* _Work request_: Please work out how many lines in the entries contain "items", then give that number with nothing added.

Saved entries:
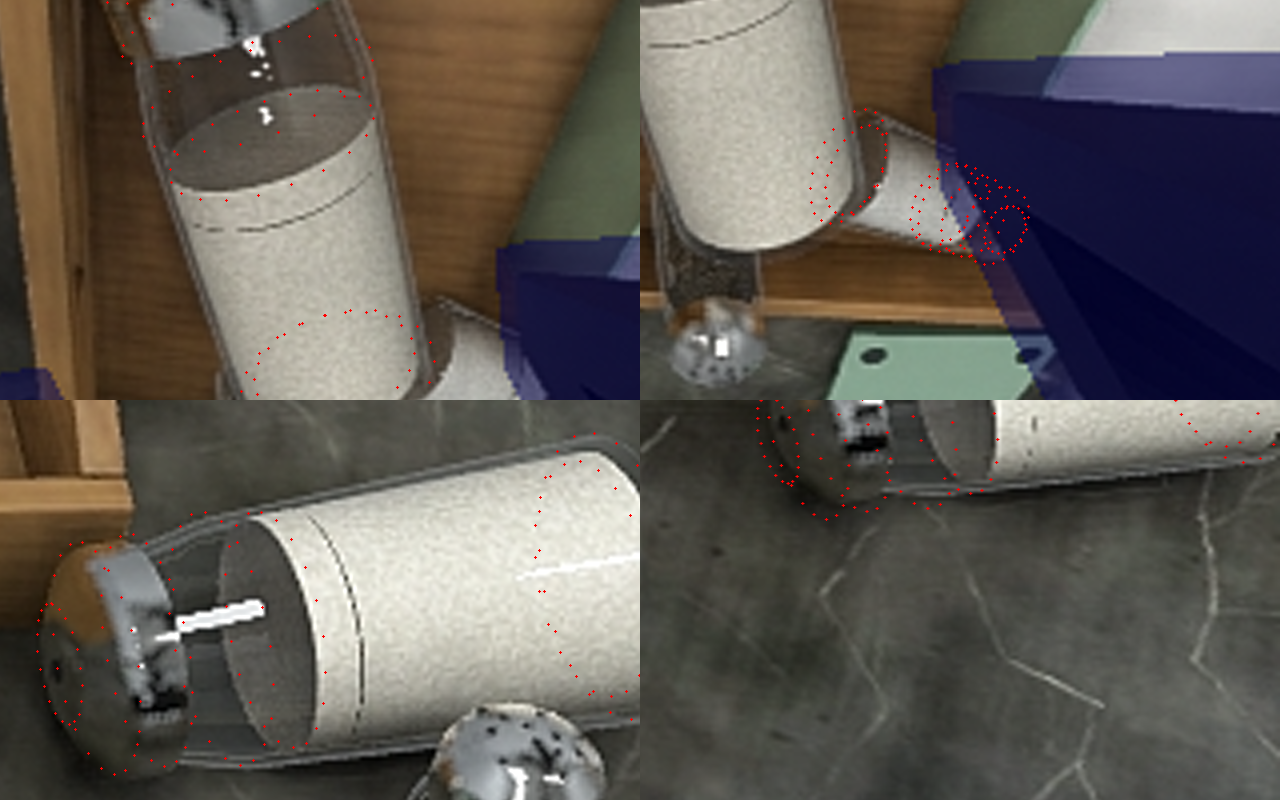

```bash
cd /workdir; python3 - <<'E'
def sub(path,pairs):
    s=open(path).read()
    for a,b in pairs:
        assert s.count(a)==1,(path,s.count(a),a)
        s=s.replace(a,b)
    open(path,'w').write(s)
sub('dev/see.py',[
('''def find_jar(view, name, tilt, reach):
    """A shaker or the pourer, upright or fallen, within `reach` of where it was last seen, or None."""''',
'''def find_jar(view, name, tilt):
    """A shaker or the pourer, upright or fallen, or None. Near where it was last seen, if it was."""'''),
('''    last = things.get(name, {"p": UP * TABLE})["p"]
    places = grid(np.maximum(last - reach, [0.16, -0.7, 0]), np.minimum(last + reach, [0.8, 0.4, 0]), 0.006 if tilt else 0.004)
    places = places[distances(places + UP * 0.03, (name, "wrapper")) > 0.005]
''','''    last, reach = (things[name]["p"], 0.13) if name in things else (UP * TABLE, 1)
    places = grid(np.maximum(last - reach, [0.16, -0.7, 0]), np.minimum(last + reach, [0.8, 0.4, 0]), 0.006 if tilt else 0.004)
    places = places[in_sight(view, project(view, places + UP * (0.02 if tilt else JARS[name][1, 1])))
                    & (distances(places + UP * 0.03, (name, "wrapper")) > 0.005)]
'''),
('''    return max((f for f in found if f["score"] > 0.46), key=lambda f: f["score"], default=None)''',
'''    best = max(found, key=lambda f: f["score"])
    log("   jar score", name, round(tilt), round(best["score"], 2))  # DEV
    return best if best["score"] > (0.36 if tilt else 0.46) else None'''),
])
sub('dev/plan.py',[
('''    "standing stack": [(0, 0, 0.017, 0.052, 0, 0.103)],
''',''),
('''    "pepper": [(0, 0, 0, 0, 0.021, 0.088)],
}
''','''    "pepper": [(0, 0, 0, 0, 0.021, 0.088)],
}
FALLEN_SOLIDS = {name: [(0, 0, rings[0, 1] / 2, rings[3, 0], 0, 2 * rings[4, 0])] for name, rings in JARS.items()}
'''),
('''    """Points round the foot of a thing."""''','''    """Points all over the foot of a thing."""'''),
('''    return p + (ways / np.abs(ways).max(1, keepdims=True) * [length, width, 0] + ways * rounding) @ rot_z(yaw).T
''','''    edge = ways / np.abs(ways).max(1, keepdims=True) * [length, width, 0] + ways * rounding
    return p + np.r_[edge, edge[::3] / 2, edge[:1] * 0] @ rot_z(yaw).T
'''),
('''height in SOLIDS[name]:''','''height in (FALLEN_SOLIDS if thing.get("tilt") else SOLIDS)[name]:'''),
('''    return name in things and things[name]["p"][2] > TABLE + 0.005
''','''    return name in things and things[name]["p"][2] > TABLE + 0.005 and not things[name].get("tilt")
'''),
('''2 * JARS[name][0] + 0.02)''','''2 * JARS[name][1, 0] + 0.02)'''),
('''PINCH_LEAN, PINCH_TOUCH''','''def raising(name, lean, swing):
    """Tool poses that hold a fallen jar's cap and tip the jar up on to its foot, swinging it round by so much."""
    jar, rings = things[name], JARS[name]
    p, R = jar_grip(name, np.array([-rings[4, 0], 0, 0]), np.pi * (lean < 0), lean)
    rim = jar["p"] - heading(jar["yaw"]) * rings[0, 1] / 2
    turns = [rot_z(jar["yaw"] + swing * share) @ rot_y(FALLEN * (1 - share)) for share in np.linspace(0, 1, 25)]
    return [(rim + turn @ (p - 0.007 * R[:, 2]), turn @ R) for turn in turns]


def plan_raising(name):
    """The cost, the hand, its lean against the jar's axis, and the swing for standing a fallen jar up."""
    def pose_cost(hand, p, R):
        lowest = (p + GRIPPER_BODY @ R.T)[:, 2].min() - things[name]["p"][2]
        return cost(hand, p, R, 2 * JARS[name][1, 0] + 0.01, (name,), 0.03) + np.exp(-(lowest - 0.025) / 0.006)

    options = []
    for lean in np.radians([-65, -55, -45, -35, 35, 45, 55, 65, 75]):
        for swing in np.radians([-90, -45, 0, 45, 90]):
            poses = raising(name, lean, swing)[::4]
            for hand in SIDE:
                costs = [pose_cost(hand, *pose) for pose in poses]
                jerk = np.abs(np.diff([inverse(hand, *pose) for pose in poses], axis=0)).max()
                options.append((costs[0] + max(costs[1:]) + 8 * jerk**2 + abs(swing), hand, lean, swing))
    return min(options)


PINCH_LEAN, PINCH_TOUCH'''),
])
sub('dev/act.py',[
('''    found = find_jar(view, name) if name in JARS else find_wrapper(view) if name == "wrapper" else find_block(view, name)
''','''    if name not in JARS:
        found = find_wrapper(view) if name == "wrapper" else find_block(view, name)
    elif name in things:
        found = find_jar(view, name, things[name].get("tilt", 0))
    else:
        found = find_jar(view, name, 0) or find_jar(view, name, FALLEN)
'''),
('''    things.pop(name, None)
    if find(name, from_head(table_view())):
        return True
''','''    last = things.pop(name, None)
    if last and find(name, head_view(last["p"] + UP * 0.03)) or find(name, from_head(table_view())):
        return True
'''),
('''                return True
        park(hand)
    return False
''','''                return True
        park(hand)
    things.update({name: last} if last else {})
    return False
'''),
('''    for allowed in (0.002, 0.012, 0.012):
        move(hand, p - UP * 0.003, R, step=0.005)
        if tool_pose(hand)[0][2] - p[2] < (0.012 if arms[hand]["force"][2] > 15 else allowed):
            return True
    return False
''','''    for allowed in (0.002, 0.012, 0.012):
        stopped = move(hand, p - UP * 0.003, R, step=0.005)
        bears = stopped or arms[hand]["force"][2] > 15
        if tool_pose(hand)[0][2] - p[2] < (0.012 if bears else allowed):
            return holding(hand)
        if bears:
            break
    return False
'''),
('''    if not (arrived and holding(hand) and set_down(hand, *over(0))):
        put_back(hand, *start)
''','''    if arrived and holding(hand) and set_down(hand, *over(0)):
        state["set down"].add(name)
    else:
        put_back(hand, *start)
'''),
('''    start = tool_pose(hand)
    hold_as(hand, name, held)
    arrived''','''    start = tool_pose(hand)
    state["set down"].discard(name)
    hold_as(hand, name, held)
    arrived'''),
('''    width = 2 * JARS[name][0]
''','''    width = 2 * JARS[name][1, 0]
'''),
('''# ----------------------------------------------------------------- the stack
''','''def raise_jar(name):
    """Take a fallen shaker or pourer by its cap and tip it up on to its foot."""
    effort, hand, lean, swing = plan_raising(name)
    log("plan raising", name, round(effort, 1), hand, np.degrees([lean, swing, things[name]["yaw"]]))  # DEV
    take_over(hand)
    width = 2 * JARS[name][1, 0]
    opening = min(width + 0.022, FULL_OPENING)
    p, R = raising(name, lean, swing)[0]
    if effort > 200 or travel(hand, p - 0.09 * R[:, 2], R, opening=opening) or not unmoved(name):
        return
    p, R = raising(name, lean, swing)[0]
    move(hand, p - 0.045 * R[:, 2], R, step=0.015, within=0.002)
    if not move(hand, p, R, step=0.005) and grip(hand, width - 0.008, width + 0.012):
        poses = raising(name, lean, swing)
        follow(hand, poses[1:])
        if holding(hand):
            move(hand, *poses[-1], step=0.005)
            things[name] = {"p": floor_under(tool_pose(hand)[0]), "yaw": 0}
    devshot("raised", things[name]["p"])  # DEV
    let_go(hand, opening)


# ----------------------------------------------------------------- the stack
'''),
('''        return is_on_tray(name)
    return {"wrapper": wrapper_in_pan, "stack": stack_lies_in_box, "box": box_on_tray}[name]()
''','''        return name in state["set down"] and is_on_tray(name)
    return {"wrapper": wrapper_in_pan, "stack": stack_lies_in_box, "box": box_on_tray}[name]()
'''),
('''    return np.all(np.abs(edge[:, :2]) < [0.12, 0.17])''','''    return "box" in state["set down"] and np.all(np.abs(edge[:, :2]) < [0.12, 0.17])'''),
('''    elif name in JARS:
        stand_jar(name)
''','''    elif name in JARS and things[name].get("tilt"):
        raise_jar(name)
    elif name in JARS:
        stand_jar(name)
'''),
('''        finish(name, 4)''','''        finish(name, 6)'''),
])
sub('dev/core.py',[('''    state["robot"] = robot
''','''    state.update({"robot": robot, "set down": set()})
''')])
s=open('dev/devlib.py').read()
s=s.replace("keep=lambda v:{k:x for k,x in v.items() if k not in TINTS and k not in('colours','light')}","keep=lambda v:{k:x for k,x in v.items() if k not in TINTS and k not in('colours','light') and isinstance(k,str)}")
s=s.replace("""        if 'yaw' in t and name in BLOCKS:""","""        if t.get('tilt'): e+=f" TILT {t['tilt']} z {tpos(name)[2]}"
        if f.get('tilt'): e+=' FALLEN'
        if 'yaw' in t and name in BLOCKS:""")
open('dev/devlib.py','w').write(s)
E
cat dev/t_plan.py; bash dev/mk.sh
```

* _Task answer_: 2